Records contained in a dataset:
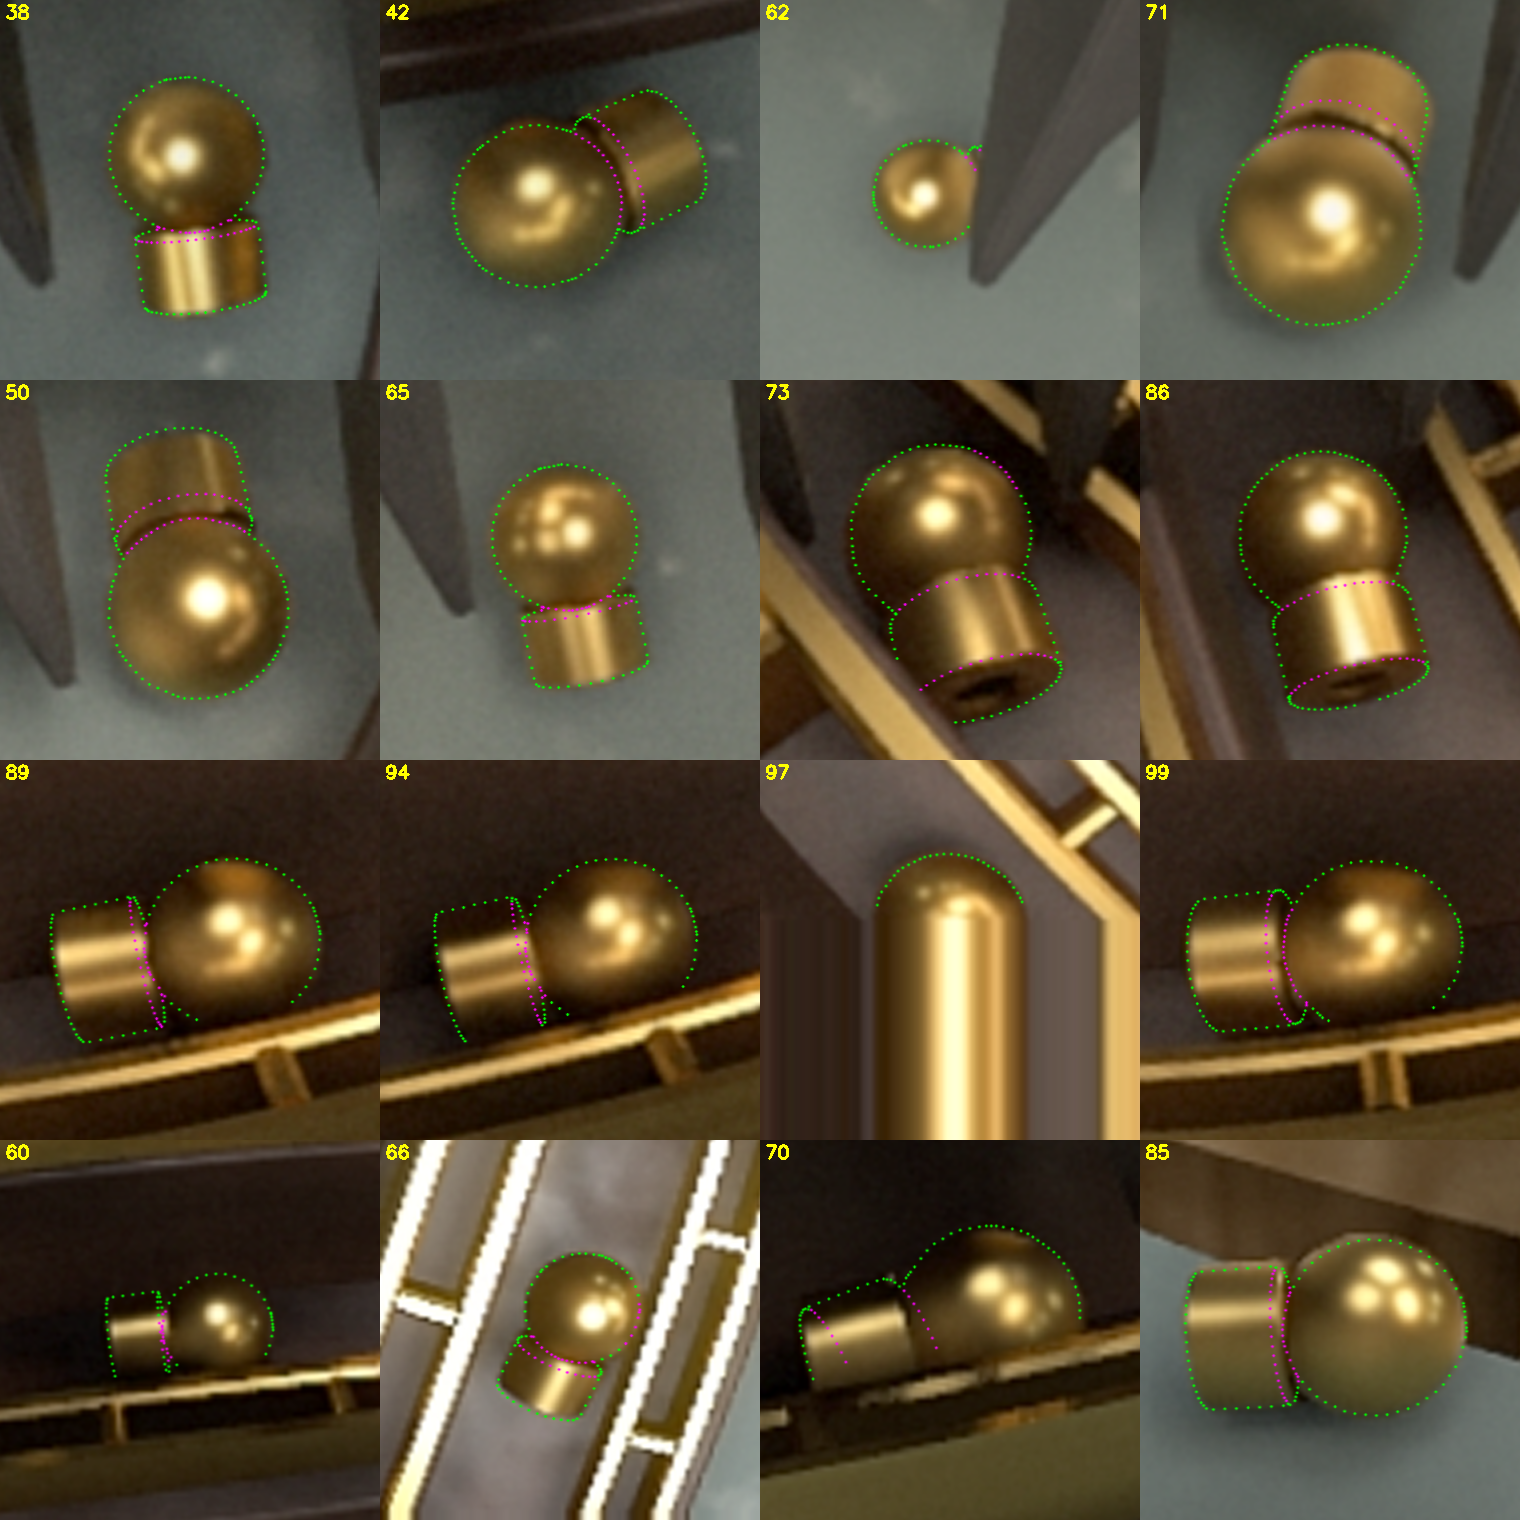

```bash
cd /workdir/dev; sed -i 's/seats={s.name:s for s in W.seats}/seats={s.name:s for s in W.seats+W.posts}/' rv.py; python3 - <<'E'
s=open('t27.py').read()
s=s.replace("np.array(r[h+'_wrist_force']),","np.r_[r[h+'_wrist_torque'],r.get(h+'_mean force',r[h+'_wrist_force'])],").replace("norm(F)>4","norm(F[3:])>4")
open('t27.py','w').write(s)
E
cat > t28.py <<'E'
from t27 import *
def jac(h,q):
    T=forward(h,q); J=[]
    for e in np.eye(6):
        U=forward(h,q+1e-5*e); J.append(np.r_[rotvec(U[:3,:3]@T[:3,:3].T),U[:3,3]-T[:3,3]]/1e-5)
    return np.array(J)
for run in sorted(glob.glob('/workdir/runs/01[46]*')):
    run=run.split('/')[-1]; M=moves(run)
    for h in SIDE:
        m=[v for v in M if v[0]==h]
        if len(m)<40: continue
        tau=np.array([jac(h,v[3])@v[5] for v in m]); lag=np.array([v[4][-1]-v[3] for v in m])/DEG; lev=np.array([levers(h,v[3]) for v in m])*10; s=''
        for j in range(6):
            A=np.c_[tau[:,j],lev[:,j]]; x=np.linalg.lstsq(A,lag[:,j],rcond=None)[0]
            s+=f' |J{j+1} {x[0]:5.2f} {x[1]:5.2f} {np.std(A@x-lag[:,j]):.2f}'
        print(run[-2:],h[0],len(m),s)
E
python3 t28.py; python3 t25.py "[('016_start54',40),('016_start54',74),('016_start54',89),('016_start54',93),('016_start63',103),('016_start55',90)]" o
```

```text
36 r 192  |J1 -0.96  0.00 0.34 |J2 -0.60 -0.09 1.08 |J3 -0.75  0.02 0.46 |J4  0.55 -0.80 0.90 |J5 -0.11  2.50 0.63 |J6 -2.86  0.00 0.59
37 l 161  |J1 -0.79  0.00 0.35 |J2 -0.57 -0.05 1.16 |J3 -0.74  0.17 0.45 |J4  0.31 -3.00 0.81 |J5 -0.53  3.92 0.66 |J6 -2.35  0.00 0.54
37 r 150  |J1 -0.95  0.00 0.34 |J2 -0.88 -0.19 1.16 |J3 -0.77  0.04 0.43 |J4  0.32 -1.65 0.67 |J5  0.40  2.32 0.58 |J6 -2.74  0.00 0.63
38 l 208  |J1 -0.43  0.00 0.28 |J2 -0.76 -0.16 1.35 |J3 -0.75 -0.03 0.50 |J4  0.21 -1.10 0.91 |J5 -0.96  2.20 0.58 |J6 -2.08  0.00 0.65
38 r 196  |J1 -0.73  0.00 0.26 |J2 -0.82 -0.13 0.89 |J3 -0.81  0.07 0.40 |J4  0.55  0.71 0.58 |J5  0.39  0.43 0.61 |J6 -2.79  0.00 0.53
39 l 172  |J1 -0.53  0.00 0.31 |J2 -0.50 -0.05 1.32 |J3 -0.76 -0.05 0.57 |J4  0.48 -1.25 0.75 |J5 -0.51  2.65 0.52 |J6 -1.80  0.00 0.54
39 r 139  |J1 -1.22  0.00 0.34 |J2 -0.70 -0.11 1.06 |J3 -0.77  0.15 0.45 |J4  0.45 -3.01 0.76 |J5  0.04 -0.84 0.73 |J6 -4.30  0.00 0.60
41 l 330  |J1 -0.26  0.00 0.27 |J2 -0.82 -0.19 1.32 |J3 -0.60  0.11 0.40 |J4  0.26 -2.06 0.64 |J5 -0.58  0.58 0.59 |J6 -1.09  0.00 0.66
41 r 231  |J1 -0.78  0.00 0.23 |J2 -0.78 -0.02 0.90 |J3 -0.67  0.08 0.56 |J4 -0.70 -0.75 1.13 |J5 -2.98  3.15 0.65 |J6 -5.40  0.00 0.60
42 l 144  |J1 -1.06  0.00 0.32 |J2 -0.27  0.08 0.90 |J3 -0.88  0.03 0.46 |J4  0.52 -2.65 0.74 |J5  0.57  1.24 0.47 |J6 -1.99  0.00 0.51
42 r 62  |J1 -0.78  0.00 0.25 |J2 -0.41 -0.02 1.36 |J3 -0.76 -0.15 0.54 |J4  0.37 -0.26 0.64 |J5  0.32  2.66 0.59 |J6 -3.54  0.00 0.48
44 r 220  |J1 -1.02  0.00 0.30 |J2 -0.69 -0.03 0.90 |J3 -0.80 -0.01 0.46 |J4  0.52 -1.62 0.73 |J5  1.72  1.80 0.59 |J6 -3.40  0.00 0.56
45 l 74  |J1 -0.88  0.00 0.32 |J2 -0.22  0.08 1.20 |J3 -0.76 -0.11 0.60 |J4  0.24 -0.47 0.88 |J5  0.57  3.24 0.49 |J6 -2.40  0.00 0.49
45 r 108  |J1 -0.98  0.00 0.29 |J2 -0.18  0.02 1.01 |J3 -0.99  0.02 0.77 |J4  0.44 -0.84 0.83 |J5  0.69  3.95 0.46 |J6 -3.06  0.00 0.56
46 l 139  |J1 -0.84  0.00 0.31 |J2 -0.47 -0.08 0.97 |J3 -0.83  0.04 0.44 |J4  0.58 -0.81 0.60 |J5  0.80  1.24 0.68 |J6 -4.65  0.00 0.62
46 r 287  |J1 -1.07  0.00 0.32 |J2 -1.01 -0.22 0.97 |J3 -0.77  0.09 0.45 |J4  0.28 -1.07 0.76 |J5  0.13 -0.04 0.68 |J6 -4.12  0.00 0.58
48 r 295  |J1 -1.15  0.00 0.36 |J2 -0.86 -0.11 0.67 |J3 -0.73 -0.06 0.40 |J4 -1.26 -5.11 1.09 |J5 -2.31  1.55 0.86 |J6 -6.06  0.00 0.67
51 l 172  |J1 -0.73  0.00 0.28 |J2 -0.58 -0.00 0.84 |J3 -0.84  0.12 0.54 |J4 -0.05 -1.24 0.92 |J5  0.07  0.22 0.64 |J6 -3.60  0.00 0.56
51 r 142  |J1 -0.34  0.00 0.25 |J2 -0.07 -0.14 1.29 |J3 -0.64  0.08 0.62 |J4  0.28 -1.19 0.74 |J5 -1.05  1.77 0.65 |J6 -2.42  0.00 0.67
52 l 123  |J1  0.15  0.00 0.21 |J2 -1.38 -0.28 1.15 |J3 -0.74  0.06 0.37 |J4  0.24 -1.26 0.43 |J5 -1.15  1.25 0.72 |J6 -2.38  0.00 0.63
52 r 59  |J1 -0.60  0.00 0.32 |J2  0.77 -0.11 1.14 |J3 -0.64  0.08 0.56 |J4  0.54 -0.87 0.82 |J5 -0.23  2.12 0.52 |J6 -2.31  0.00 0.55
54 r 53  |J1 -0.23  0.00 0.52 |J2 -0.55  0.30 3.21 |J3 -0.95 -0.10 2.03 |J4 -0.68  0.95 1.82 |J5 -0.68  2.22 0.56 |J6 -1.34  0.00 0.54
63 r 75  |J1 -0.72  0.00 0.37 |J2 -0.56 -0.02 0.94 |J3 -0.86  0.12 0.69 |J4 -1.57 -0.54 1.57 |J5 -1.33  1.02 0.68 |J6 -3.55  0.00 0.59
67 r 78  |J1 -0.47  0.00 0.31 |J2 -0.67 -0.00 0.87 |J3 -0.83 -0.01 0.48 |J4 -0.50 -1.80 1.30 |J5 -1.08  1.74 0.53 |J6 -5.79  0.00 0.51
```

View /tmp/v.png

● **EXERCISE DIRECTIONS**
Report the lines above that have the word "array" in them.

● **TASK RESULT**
s=s.replace("np.array(r[h+'_wrist_force']),","np.r_[r[h+'_wrist_torque'],r.get(h+'_mean force',r[h+'_wrist_force'])],").replace("norm(F)>4","norm(F[3:])>4")
    return np.array(J)
        tau=np.array([jac(h,v[3])@v[5] for v in m]); lag=np.array([v[4][-1]-v[3] for v in m])/DEG; lev=np.array([levers(h,v[3]) for v in m])*10; s=''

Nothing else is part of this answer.